Taking the time to evaluate fundamentals rather than actively chasing the next shiny token will help identify and avoid obvious risks and pitfalls. As Warren Buffett said, "Only when the tide goes out do you discover who's been swimming naked." Everything usually looks good until the music stops. Avoid being the last holder.

4.2 For Project Teams: Consider Long-Term Development

Running a project is not easy, considering the many aspects and stakeholders that need to be considered. Decisions are complex and cannot please everyone. Nevertheless, we believe that one of the guiding principles for decision-making is to consider long-term development.

  • Token economics: Launching tokens with low circulation and high FDV may help initial price increases due to limited token supply. However, subsequent unlocks can cause significant selling pressure on tokens. The loyal token holders of the project (arguably one of the most important groups in the community) will suffer as a result. Poor token performance may also deter new ecosystem participants from joining the network, as incentive mechanisms decrease.

In this regard, token distribution, unlock, and ownership plans should be carefully considered. While token economics is more of an art than a science, with no magic numbers or methods, it is clear that the recent launch of tokens has very low circulation, as shown in Figure 2. To mitigate the risk of sudden supply increases, teams and investors can consider token burn mechanisms, aligning ownership plans with set milestones, and increasing initial circulation supply during TGE.

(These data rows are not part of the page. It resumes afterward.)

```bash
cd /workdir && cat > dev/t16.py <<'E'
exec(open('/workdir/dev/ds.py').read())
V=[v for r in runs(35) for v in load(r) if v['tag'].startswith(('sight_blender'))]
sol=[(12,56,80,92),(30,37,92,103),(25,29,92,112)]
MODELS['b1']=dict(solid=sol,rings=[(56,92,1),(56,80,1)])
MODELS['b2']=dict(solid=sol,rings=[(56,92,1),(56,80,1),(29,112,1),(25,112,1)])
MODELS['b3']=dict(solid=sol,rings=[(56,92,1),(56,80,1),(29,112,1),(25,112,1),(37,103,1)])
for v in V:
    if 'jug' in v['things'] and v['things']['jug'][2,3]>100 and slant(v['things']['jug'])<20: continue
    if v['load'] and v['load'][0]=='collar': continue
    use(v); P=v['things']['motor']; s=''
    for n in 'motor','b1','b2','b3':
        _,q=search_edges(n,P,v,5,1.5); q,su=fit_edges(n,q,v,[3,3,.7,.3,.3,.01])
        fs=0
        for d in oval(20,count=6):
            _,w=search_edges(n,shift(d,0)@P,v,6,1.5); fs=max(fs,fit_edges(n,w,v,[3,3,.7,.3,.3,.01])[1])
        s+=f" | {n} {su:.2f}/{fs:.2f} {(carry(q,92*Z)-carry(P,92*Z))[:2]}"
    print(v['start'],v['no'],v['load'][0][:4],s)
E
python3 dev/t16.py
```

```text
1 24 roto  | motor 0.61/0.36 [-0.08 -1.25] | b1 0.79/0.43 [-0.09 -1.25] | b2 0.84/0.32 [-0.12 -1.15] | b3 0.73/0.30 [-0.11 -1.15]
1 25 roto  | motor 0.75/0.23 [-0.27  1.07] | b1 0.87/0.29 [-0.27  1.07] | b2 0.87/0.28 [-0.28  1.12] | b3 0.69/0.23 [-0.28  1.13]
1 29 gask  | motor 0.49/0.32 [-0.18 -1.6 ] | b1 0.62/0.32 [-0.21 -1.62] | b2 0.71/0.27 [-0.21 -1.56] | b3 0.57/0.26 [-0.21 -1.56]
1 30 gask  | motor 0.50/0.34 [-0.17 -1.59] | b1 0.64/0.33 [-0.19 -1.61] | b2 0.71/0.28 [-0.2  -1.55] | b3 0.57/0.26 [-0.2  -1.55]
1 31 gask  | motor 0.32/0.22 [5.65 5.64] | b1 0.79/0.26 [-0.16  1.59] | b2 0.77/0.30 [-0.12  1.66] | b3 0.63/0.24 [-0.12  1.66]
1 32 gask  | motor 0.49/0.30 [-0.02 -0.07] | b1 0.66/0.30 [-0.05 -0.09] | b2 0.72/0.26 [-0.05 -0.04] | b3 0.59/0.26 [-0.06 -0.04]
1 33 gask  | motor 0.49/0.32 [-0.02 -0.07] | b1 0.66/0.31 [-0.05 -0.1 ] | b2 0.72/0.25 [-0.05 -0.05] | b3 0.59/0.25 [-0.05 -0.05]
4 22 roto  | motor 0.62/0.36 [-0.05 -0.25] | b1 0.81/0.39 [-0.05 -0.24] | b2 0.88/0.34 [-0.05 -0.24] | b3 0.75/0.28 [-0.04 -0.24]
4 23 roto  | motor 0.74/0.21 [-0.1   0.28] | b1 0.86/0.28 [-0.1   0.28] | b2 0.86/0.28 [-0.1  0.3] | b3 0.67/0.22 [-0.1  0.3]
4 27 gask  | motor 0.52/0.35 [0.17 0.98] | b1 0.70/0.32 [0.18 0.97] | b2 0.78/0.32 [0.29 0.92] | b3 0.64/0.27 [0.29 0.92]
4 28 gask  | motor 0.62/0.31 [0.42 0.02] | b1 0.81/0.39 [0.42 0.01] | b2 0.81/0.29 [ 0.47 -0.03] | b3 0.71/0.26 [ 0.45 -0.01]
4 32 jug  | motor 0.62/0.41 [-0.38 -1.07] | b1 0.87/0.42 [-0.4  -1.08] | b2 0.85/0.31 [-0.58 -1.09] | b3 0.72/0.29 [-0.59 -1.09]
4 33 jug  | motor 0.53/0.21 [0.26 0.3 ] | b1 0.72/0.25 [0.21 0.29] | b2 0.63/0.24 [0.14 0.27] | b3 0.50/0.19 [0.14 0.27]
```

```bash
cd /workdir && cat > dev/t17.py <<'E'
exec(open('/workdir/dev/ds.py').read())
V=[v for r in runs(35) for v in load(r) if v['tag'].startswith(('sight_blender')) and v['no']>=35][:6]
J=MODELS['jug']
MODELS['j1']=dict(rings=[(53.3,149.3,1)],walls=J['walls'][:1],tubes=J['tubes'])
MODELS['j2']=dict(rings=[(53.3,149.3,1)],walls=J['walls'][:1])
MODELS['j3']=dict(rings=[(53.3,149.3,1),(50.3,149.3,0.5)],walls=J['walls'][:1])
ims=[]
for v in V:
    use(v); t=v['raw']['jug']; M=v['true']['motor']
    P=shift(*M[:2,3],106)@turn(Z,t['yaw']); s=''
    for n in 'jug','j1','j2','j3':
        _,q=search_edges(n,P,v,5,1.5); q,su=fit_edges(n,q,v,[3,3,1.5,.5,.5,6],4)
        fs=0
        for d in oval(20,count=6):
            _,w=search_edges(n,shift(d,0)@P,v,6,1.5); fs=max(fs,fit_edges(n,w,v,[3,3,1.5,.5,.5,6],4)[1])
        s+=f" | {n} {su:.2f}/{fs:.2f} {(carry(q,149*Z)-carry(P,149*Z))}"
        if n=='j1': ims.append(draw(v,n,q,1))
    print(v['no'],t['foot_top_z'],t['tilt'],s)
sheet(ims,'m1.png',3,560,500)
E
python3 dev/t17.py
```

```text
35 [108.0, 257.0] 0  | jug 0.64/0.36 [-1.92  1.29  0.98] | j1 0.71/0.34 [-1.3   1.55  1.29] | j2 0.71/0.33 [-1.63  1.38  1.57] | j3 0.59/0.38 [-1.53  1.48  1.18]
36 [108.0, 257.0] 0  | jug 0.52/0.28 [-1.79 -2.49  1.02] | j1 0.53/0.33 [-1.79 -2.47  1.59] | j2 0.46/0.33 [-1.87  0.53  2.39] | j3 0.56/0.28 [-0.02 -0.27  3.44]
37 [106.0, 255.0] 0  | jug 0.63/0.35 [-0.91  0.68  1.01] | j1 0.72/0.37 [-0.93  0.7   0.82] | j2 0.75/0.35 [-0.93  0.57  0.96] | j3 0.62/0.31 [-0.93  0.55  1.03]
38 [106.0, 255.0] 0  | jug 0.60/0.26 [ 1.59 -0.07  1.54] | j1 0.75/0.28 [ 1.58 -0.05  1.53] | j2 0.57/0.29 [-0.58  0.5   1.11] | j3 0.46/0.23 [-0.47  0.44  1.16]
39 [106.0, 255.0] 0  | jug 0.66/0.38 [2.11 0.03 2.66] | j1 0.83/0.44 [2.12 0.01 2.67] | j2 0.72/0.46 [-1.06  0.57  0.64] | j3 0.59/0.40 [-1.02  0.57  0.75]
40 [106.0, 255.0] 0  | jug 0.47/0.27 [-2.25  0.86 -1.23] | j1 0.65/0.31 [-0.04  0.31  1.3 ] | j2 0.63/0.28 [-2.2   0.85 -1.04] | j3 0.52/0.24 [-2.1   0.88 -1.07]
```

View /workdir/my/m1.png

  • Product: While tokens can help garner market attention and serve as a good user acquisition tool, a viable product is key to creating value, user retention, and sustainable growth. Having at least a minimum viable product before TGE will help investors and users better understand the project's value proposition and determine product-market fit. Ideally, launching a product with significant user appeal can promote a successful TGE by boosting confidence and attracting high-quality investors and users. In the long run, the product adds intrinsic value to the token and contributes to token price performance.

With the rebound in fundraising activity in the first quarter, project founders were able to capitalize on the rising sentiment to achieve higher valuations. However, while intuitively raising funds at high valuations makes sense (who would refuse to raise the same amount of funds with less dilution?), it has long-term implications. Projects that raise funds at prices significantly higher than their intrinsic value will need to justify this premium in future subsequent private rounds or on the public market. If they fail to do so, the token price may tend towards its true value. Investors will suffer losses, and project teams may struggle to reverse community sentiment.

5. Conclusion

Token economics is undoubtedly one of the most important considerations for investors and project teams. Every design decision comes with a series of trade-offs and considerations. While launching tokens with initially low circulation supply may drive initial price increases, stable unlocks and issuances of tokens will create selling pressure and impact long-term performance. If such a trend becomes an industry norm, the unlocking of billions of tokens in the coming years will make sustainable growth increasingly difficult unless corresponding fund inflows can match these unlocks.

VCs continue to play a crucial role in our industry, and tokens backed by VCs are not universally bad. Project teams and VCs should work together to ensure fair and reasonable supply distribution and valuations.